We wrote a demo Amazon product search that improved their product selection ranking by taking into account what the user actually meant. We classified the input into the primary item and more than 100 attributes. For "teal kitchen timer" our system classified this:

item: timer hue: blue color: teal location: kitchen

and analyzed the results of amazon's search to qualify their answers. If their search failed, our system proposed a simpler search:

secondary search: blue kitchen timer


3. ChatScript has a built-in pos-tagger parser. So it can break a sentence into its component grammatical parts and store and retrieve data using that.


4. ChatScript has a document reader mode wherein it can read a document (eg a book) and run all of chatscript topics and rules on each sentence within. This can be used to make analyses of the document's content and potentially store information about it into a database.


5. ChatScript can connect to a PostgreSQL database and can thus directly query and manipulate large amounts of data under ChatScript script control.


6. ChatScript can create and infer among facts, so it can build up a representation of the user, his interests, what he has done before, etc.


7. ChatScript maintains a context for each separate user and a ChatScript server can handle many concurrent users.


8. ChatScript can talk to the internet using http, processing data that is returned using script.


What Additional Capabilities are needed to be developed


Obviously we don't have to start by doing everything. Overview information on books such as exists on Amazon or in the library database is essential. Having preprocessed the internals of a book is not. Having a history of the user's behavior is not. For books in print, typically Amazon will have popularity measurements. For books out of print these are generally not available. So what do we need to build such a system?

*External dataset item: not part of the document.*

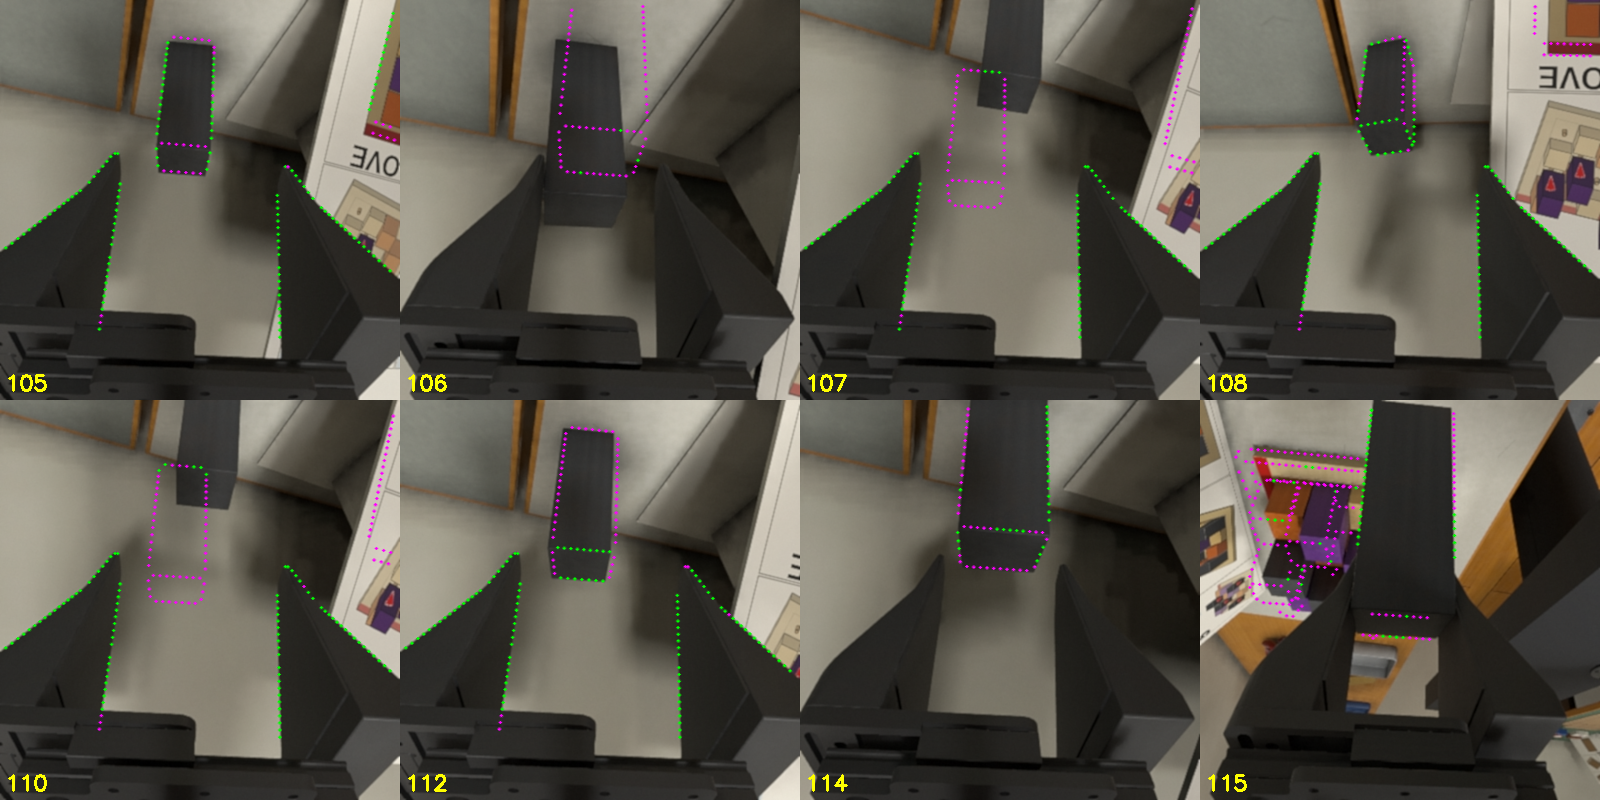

1. Data- Obviously we need access to various databases of information. We have already written code to use Amazon's Reseller API to see into their world of data. We'd need code for library information. And we'd have to write code to interface to Internet Archive and other sources of information about books.


2. Time & Money - We continue to work towards this ultimate goal on our own, adding bits and pieces of capability into ChatScript. At this point we have most of the raw abilities we would need created, but it would take time and a customer with an actual use and funding to have us build this system.


3. Research - If we want to store information about the internal content of a book, we would have to research/experiment on the best ways to represent the book into a searchable database beyond what people do now with mere keyword frequency. This is not an essential component of a beginning system, but would be desirable in our ultimate vision.



Bottom Line: Know anyone who is interested in funding some part or all of this?